We now discuss each aspect in a little more detail:

  • The keyboard is where the operator pressed the keys to enter the plaintext letters.
  • The plugboard allows the user to plug in electrical wires between pairs of letters. So if A and B are connected in the plugboard, and the letter A is pressed, it will send the electricity through the remainder of the machine as if B is pressed instead.
  • Each rotor has a criss-cross of wires running through it and acts like a general substitution cipher.
  • The reflector turns the 26 letters of the alphabet into 13 pairs. It “reflects” the electricity back through the machine in the reverse direction (that is, through the three rotors, then back through the plugboard, and then to the lampboard, showing the enciphered letter), albeit along a different path. The reflector was a fixed part of the machine; it didn’t change throughout the entire War.
  • The lampboard is where the ciphertext letter lights up once the electric circuit is completed.

During each letter press, the rotors move, thus changing the internal wiring connections, thus creating a different substitution. Hence the Enigma machine is a polyalphabetic substitution cipher.

This is important, for if the rotors didn’t rotate, it would be a simple mono-alphabetic substitution cipher, and could be broken by frequency analysis. The right rotor moves 1/26th of a full turn on every key press; the middle rotor rotates 1/26th after the fast rotor completes a full cycle; the left rotor (or slow rotor) rotates round by one letter only after the middle rotor has completed a full circuit.

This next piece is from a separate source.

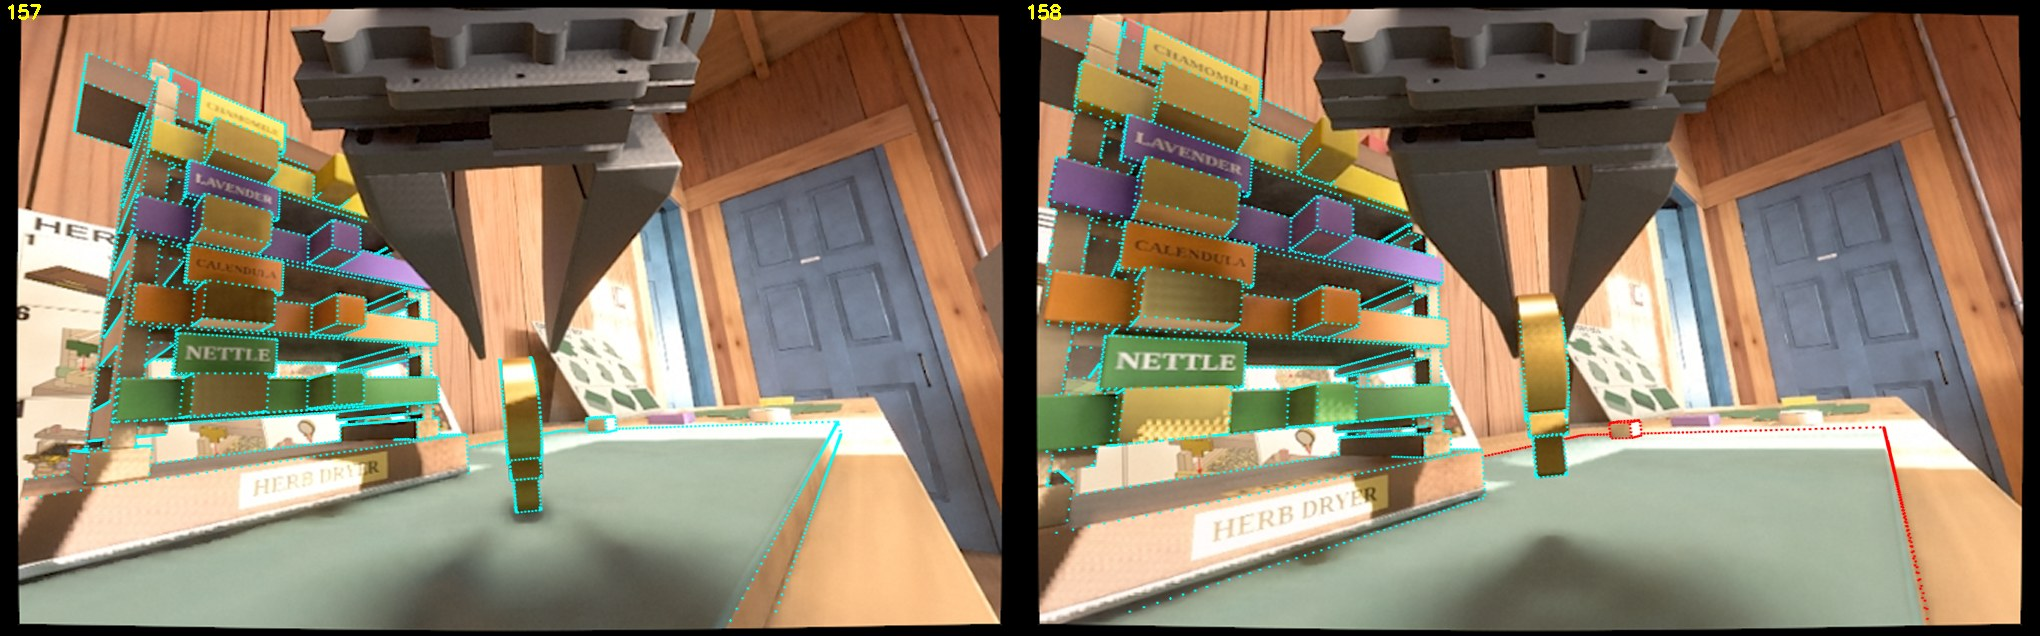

Remark: the previous sentence is not completely true – the slow rotor / the middle rotor don’t actually click over when the middle / fast rotors (respectively) had completed a full circuit, but rather when they reached a designated letter. On the German Army machines, there were five rotors available (labelled with Roman numerals, I through V) and they clicked their neighbouring rotor over when they reached the letters QEVJZ (respectively). Most Enigma machines had slots for three rotors. However, the U-Boats (submarines) had slightly different machines which had slots for four rotors.

Deciphering

From looking at the route the electricity takes through the machine, it is clear that if two machines were set up in an identical manner, one machine could be used to decipher the ciphertext made by the other machine.

To see this, note that if instead of following the wires from the typed (plaintext) character to the lampboard (ciphertext character), you follow the wires from the ciphertext character, you would end up at the original plaintext character on the lampboard – you would essentially be following the wires “backwards”. This is a good thing, as it means there’s no need for separate machines to decode the messages: the same machine can act as both the encoder and the decoder.

That same line of thought also shows that an Enigma machine can never encipher a letter to itself, only to a different letter.

One might think this wouldn’t lead to any security issues (there are, after all, 25 other letters to choose from). However, someone once sent a test message which consisted of typing the same letter out multiple times. A British operator noticed that there was exactly one letter missing from the encryption, and hence guessed the entire plaintext. That guess was enough for her to work out the settings for the day, and read other, genuine, messages sent that day!

This inability for the machine to encrypt a letter to itself also enabled mathematicians at Bletchley Park to rule out huge swathes of potential keys each day, making the search for the daily keys more manageable. That is, although it didn’t at first seem too bad, this was a massive security hole in the machine, and one that was exploited by the Allies.